October 17, 2021 | Valerie Epstein-Johnson, LPC, ATR-BC; Jacenta Irlanda, LPC, ATR-P; Nicole Xenos, LPC-C, PhD Candidate, Lara K. Rutledge, MA Art Therapy Candidate

On September 18th and 19th, Colorado Art Therapy Association members, Valerie Epstein-Johnson, LPC, ATR-BC, Jacenta Irlanda, MA, LPC, ATR, and Lara K. Rutledge, MA Art Therapy Candidate, partnered with Social Justice Therapist Nicole Xenos of Painted One Healing to support Denver-based BIPOC artists in a community-based art workshop: Every Human Deserves Resilience.

This workshop was hosted at the Globeville Rec Center, an art and recreation space, now maintained by the Birdseed Collective in the Swansea-Globeville neighborhood, a traditionally under-resourced area in Denver, Colorado.

For two days, therapists joined with professional artists Moe Gram, Danielle Seewalker and Karma Leigh to help facilitate a workshop based on Gram’s Every Human Empathy Campaign. This art-based workshop provided a supportive space for BIPOC community members to come together to engage in therapeutic resources, have hard conversations and to create art together. 

What does resilience mean to you? How do you honor your ancestors? What do you want to carry forward for healing?

During the workshop, therapists helped to maintain an environment that was trauma-informed as artists introduced art-making prompts and discussions related to intergenerational resilience. Using a wide range of art materials, like cardboard, fabric, magazine clippings, colored pencils, markers, oil pastels, chalk and charcoal,  community members were encouraged to work on a single art piece for the duration of the workshop. Artworks were inspired by group dialogue surrounding the themes: “What does resilience mean to you?,”  “How do you honor your ancestors?,” and, “What do you want to carry forward for healing?”

Creating a space where community members could have hard conversations about family trauma as well as the opportunity to reflect on ways to move forward provided a tremendous opportunity to promote healing, while also respecting the innate wisdom for healing that community members already have.

Each community member was able to bring a unique perspective and approach to the art-making process.
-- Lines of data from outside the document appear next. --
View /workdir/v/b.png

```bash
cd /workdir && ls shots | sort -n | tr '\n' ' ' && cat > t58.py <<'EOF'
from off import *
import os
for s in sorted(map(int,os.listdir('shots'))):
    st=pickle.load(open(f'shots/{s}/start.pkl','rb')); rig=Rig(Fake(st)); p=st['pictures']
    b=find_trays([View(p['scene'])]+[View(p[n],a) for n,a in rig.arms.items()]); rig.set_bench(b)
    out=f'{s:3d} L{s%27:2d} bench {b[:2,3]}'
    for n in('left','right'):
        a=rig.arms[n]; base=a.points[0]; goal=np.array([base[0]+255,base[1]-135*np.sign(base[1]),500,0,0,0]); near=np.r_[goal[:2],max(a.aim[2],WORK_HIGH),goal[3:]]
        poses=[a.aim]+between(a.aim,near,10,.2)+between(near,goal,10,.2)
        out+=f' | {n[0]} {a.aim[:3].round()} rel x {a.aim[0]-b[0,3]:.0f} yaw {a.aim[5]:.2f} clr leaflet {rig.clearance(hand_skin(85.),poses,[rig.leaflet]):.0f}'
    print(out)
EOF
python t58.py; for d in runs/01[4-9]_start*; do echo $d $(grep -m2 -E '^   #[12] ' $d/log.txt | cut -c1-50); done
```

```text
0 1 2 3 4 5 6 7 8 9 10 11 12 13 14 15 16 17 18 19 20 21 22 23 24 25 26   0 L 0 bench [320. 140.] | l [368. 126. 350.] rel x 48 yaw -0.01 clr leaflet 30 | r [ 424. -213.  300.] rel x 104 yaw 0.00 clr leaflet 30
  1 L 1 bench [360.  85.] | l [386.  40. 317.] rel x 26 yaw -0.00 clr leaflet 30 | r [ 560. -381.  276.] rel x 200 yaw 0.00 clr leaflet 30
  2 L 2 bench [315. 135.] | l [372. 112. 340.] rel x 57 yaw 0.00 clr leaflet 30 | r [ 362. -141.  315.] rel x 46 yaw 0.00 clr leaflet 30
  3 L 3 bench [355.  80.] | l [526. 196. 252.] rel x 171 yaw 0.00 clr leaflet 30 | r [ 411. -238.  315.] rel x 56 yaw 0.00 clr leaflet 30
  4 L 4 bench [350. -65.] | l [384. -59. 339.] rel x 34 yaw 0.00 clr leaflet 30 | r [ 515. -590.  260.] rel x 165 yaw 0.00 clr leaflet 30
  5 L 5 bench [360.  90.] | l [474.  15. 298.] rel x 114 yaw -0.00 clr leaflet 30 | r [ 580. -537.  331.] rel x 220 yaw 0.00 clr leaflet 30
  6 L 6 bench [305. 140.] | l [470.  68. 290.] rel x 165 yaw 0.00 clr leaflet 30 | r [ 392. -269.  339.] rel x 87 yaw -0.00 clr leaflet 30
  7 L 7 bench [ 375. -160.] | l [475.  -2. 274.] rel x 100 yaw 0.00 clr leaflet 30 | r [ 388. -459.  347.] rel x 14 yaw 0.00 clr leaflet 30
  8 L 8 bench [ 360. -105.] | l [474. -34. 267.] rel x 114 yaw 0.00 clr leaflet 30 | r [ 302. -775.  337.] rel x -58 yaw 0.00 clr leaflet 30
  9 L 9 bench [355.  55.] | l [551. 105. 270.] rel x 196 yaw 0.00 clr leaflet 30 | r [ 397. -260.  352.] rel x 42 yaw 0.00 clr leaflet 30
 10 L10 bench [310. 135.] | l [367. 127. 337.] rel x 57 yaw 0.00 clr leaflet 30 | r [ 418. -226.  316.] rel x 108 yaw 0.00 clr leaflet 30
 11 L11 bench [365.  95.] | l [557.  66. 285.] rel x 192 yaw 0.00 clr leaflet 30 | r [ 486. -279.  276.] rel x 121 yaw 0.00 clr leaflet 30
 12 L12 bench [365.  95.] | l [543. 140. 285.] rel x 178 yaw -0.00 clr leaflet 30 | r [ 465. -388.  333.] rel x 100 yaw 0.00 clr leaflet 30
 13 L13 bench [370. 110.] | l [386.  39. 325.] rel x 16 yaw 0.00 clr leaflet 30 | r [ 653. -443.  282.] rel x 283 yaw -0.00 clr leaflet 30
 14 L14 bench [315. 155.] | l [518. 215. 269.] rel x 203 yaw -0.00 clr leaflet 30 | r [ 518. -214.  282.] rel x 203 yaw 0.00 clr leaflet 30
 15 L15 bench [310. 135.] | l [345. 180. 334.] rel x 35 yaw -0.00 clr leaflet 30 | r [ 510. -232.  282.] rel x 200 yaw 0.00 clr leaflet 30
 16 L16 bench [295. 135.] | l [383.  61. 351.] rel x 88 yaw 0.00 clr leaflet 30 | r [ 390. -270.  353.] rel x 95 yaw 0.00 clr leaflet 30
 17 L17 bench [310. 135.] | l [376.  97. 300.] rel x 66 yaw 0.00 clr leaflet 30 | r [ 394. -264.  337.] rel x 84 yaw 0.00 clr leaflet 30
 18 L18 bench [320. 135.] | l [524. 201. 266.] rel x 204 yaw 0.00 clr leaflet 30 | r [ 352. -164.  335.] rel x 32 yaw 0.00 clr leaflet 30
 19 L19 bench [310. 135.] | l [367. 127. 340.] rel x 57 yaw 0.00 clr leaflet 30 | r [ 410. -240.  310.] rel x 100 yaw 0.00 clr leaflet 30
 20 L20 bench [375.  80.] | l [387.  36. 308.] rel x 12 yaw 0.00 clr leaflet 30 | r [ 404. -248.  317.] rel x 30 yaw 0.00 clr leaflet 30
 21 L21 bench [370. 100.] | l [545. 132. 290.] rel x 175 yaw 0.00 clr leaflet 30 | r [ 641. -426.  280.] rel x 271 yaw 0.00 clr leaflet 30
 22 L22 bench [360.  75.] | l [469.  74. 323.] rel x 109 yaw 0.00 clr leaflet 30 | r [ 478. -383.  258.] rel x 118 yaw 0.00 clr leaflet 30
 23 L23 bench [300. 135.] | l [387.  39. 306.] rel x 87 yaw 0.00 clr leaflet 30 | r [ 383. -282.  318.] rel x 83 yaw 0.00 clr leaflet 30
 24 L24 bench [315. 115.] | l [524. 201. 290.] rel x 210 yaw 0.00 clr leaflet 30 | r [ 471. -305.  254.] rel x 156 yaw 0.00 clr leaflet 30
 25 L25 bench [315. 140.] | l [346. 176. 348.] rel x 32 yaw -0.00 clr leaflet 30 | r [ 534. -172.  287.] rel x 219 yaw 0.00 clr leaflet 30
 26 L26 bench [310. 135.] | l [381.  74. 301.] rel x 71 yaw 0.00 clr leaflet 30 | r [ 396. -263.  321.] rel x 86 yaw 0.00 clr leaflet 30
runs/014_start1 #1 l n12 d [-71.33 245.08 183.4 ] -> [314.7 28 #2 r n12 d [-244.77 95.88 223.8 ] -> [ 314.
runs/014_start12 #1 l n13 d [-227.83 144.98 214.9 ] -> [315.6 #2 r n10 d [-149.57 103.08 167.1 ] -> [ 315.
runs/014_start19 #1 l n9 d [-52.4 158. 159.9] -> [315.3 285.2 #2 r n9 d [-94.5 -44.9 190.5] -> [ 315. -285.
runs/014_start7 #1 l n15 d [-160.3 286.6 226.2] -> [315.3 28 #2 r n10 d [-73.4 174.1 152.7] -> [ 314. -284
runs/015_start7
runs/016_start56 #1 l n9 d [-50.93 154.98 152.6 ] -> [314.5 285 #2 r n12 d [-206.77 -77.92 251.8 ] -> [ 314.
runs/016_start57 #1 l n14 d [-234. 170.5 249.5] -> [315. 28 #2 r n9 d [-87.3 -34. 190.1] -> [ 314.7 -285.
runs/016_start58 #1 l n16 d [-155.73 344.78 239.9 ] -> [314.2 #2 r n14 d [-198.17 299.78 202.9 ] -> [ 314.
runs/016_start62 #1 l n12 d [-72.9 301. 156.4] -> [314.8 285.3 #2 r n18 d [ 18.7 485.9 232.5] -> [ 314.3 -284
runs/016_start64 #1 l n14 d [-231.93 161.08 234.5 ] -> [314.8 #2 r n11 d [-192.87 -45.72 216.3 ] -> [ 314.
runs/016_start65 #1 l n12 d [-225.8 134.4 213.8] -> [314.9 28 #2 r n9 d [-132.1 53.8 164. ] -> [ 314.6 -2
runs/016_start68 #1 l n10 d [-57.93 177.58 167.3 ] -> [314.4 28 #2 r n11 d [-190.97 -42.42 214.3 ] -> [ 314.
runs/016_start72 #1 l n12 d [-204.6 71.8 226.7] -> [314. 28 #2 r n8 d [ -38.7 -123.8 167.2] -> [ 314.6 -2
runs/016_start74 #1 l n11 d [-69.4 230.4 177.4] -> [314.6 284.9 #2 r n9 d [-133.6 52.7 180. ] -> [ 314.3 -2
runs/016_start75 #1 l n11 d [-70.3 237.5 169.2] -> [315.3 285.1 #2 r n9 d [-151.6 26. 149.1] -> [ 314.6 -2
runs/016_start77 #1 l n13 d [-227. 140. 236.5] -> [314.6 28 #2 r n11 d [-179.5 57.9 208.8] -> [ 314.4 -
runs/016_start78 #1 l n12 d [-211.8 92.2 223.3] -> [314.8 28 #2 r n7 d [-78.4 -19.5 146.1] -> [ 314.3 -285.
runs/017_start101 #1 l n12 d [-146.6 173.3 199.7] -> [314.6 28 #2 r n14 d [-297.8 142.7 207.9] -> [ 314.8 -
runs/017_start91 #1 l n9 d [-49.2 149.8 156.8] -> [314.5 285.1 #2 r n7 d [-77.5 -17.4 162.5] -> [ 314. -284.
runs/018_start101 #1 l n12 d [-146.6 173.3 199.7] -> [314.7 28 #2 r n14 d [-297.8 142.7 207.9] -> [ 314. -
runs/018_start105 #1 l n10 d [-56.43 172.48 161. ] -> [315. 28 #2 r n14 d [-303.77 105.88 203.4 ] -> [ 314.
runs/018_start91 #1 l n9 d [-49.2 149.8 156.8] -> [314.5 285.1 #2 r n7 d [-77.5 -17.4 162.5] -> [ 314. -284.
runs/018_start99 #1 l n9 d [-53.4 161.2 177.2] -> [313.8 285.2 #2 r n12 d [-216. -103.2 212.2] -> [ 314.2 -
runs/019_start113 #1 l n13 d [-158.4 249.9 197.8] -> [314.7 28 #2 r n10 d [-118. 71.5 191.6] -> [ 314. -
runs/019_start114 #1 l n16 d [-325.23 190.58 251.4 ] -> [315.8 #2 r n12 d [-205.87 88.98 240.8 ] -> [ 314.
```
After the workshop, many members commented that they felt they were in a place where they could begin to ‘do the work’ to heal from their family’s past. Facilitators reflected that this workshop fulfilled a strong need for community healing and strengths-based resources for BIPOC individuals in the community. 

How the Workshop Came to Be

Colorado Art Therapy Association (COATA) has been featuring Colorado BIPOC artists on the chapter’s social media platforms since January 2021. When they learned about local artist Moe Gram, COATA reached out to inquire about her Every Human Empathy Campaign

Since 2019, Gram has been encouraging public reflection through art-making in hopes of creating a more empathetic community and world. After speaking with Gram about her work, COATA began to see an opportunity for a community-based collaboration between art therapists and BIPOC artists and Gram agreed.

Over a six month planning period, Gram and COATA met regularly over Zoom to hash out details. Discussions were held about the role of artist and therapist, the BIPOC population and what art materials were appropriate to use. Eventually, COATA and Gram formed independent teams of additional artists and therapists to work out what each could bring to the workshop. 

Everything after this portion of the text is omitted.